Arla Mistica - 2012 Willena Stanford Diversity Award Winner
Arla Mistica has found a way to bring balance to her exceptionally active college life.
She simply dances away the stress.
After abandoning ballet as a teenager in her homeland of the Philippines, Mistica has rediscovered her joy for the artistic form of dance while schooling at the University of Wyoming, using arabesques and chasses to help maintain her focus and strengthen her drive to succeed.
"I've heard people say they do an activity as an escape, but I never really got that. I was like, ‘What are you talking about?'" says Mistica, the 2012 winner of UW's Willena Stanford Commitment to Diversity Award. "But when I started dancing again, on the first day of class, that's really how I felt.
"That's how I see dance now. It really is a chance for me to get away from stress."

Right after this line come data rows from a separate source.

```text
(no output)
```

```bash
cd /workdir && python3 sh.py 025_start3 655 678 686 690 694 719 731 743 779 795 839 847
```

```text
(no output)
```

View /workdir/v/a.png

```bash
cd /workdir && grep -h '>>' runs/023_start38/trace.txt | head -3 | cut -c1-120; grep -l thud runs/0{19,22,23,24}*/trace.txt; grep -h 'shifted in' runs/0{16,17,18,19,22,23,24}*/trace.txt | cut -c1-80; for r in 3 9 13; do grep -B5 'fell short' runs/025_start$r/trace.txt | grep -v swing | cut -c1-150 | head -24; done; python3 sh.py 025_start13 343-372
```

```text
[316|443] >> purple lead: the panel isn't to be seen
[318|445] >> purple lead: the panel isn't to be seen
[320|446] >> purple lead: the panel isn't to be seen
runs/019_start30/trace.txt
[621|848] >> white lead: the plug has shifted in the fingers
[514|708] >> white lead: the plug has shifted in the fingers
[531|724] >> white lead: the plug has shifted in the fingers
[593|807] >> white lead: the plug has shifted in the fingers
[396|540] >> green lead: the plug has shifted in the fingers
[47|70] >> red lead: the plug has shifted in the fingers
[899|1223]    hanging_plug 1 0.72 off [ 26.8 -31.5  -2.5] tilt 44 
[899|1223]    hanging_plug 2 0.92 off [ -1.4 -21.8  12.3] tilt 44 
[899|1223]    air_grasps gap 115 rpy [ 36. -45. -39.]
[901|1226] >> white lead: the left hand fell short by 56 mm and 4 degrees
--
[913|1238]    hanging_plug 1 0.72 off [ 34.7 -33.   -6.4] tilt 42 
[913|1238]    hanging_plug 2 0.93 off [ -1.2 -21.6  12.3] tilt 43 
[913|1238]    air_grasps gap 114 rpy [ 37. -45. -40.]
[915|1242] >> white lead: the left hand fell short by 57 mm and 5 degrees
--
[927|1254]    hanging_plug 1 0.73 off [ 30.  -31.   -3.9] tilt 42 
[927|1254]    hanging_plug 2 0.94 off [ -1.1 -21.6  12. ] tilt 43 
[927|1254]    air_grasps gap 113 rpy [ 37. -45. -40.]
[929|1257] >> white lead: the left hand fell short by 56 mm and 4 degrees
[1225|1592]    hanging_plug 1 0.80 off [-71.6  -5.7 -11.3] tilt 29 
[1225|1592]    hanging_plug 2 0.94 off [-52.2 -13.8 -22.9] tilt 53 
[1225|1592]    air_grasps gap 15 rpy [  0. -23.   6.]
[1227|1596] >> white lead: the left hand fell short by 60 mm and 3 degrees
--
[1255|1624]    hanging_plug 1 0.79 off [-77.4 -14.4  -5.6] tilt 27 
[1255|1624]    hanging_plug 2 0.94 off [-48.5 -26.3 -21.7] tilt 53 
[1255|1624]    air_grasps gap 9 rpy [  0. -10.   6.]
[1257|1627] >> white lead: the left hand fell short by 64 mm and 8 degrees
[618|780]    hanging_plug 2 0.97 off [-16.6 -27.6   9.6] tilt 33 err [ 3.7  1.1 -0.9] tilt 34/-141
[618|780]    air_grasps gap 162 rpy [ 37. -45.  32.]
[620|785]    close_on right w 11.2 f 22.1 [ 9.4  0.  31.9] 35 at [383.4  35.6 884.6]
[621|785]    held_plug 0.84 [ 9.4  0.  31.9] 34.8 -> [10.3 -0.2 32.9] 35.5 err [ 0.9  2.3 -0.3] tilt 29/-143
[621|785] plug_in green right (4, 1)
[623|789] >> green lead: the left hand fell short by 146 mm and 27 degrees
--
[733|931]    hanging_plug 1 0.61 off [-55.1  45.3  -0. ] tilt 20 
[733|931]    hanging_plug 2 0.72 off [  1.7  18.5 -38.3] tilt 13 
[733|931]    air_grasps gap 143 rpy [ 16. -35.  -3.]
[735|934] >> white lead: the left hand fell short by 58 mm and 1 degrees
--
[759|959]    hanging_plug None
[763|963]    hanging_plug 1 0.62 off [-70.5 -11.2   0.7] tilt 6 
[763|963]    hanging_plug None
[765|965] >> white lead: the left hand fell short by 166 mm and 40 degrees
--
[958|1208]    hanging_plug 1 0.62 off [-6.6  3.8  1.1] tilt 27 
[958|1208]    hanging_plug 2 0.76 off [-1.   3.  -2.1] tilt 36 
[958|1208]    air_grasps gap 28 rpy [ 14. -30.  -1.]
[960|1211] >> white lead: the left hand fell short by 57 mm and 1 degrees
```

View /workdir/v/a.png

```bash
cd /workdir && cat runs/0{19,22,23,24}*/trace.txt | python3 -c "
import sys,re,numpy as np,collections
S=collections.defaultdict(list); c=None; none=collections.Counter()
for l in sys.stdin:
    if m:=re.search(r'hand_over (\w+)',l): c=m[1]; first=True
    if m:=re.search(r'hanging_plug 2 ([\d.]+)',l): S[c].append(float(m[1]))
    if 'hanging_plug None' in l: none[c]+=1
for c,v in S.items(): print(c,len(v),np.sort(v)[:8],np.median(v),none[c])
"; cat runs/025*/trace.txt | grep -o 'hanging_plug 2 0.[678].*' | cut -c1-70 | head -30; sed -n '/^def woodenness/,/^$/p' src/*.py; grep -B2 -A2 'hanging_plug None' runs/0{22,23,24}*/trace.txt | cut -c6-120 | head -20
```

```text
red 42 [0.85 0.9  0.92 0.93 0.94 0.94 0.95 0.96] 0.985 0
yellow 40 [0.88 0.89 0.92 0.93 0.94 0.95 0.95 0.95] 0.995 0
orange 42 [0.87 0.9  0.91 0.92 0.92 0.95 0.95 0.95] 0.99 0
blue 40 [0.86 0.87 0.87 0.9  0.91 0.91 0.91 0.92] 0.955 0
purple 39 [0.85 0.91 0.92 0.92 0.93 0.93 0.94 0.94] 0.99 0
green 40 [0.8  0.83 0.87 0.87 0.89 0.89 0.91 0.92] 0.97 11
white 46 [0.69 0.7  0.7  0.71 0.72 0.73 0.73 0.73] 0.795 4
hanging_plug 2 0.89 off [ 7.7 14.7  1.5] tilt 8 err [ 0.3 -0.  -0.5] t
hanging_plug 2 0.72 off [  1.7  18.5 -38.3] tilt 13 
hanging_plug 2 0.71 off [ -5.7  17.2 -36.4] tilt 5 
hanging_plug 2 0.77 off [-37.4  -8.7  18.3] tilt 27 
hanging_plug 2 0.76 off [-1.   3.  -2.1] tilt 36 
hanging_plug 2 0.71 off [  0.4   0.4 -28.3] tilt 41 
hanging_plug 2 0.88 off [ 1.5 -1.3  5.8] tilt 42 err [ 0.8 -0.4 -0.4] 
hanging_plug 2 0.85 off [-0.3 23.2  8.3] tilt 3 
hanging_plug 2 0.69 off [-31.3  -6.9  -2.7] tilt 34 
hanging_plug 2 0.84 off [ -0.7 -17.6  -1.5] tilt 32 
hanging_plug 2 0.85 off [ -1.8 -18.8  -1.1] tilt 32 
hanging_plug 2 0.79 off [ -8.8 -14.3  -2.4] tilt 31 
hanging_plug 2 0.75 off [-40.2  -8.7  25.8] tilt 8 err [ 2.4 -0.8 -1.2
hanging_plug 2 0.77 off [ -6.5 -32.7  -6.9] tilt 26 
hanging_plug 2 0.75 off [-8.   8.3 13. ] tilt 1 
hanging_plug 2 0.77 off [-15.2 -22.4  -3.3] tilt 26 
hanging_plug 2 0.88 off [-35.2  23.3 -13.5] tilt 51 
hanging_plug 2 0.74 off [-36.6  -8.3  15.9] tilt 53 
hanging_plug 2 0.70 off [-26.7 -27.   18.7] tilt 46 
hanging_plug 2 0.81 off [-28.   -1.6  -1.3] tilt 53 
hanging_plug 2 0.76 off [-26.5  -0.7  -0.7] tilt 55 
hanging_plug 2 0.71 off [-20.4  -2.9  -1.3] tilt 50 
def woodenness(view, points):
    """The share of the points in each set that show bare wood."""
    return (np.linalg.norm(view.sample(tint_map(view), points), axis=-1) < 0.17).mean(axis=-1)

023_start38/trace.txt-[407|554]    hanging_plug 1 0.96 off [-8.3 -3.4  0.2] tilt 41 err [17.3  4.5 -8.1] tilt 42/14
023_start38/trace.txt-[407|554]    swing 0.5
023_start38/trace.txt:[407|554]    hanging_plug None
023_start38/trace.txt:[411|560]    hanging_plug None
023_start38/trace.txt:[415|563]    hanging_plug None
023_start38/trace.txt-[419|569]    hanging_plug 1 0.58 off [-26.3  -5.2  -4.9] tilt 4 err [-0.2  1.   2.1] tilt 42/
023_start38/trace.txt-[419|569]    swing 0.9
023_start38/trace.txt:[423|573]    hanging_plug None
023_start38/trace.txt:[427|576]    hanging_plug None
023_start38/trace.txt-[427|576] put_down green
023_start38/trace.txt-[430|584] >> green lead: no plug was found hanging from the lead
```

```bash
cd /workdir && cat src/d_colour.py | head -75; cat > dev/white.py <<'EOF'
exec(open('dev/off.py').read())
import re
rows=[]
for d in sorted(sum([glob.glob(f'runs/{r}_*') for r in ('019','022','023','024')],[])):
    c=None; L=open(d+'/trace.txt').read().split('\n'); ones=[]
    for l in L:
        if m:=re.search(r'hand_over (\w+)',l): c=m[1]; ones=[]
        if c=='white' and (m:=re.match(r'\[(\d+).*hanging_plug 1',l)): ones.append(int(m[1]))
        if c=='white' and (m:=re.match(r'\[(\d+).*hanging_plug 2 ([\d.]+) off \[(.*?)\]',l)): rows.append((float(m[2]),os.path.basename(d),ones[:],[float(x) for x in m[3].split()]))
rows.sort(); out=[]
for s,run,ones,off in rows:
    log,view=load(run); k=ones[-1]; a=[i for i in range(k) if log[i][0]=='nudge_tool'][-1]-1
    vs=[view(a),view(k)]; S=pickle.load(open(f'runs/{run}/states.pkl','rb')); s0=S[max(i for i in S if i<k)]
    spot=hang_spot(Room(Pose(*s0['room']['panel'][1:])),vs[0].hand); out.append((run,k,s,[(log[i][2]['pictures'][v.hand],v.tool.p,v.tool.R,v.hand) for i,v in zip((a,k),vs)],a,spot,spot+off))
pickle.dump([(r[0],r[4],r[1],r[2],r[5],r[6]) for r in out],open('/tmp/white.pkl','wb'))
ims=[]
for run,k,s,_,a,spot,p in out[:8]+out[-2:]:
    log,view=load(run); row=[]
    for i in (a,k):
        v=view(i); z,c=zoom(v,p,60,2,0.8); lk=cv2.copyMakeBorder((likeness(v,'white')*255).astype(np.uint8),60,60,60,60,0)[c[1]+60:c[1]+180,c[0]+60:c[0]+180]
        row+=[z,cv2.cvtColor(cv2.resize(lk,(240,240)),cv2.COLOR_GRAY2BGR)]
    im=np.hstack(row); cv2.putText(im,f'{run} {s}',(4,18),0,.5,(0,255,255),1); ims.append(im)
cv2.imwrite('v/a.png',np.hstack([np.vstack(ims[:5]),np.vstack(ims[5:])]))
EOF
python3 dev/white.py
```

While Mistica's tireless efforts to champion diversity in the UW community have led to some of that stress, her work also has garnered respect from faculty, staff and students and now recognition from the university.
Named in honor of Willena Stanford, an inspirational former UW instructor in African American and Diaspora Studies, the diversity award is given annually to a student who has made significant contributions to increase awareness of diversity on the UW campus. She received the award this month during Days of Dialogue, the university's yearly observance of the continuing impact of the life of Martin Luther King, Jr.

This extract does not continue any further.